Link: Gluten Free Steve

Gluten Free Steve was diagnosed with celiac (coeliac) disease in April 2006 and started a website to share his gluten-free recipes, thoughts, so and so forth.

Reading Steve’s website really made the disease come alive for J., and he hopes he won’t be a doctor who tells a patient to “just avoid bread, cakes, pastries, stuff like that”.

Let’s talk about celiac disease, also known as “gluten-sensitive enteropathy”. Its occurrence rate is about 1:133 in not-at-risk groups, higher in those at-risk and with affected relatives. It can present at any age. While previously thought to be commonly an infant (6-18 months) condition when gluten is introduced into the diet, celiac disease now often presents later, especially between the ages of 10 and 40.

Celiac disease, besides being a major causes of chronic diarrhoea with failure to thrive in children is not commonly thought off in adult, and most medical students like J. only know that patients must avoid gluten which is present in the ‘BROW‘ foods: Barley, Rye, Oat, Wheat. Sound easy? Try putting it into practice. Now, regarding the diagnosis of celiac disease…

Symptoms (often non-specific, can be difficult to diagnose):
loss of appetite, nausea/vomiting, abdominal pain
anemia (usually lethargy, fatiguability, postural giddiness)
muscle wasting, distended abdomen, join pain

Blood – anti-transglutaminase, antigliadin, antiendomysial antibodies
Stool – fat absorption studies
Endoscopy – small bowel biopsy showing villous atrophy with resolution after trial of gluten-free diet

Gluten-free diet for life!


4 responses to this post.

  1. Posted by JB on March 10, 2008 at 8:15 pm

    Sorry, your info is woefully out of date. Prevaence is 1:133 by most studies and truly presents at any age.


  2. Hmmm good point, 1:4-8,000 was in the 1950’s. I now realise, as you said, the prevalence in not-at-risk groups is 1:133. And that while it used to be thought to be a disease of infants, it now commonly presents later, between the ages of 10 and 40.

    Thank you for the information, have amended the above post.
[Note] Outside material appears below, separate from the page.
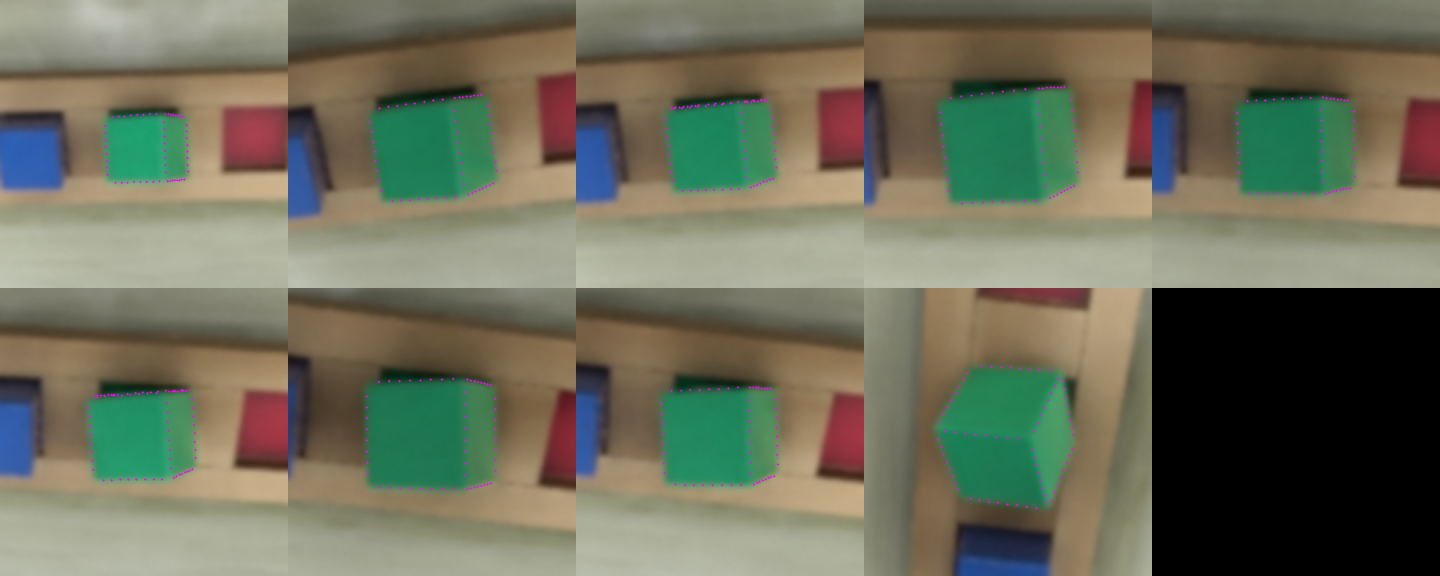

  3. Celiac disease is a multi-system disorder that can affect any part of the body. Symptoms differ for different people. For example, although gastrointestinal symptoms are the types discussed in most literature, only 20% of those with celiac disease actually exhibit gastrointestinal symptoms. 51% exhibit some sore of neurological problem at time of diagnosis. Psoriasis, miscarriage, headaches, anxiety, heart disease, weight gain or loss, various cancers, infertility, irritable bowel disease, acid reflux, diabetic instability, osteoporosis, arthritis, autoimmune diseases and many more can be directly or indirectly linked to celiac disease. (It is important to say here that celiac disease is not the only cause of these symptoms.) We gathered information on over 300 signs symptoms, associated disorders and complications for our book, Recognizing Celiac Disease. What is really shocking is that although the time to diagnosis from first presentation of symptoms to a doctor is 2-3 weeks in Italy and other countries, it is over 10 years in the United States. In fact, over 97% of those estimated to have celiac disease have no idea they have it and their doctors have no idea they should even be looking for it or the ways it presents.


  4. Posted by glutenfreesteve on March 15, 2008 at 2:39 am

    Hey – thanks for the posting about me!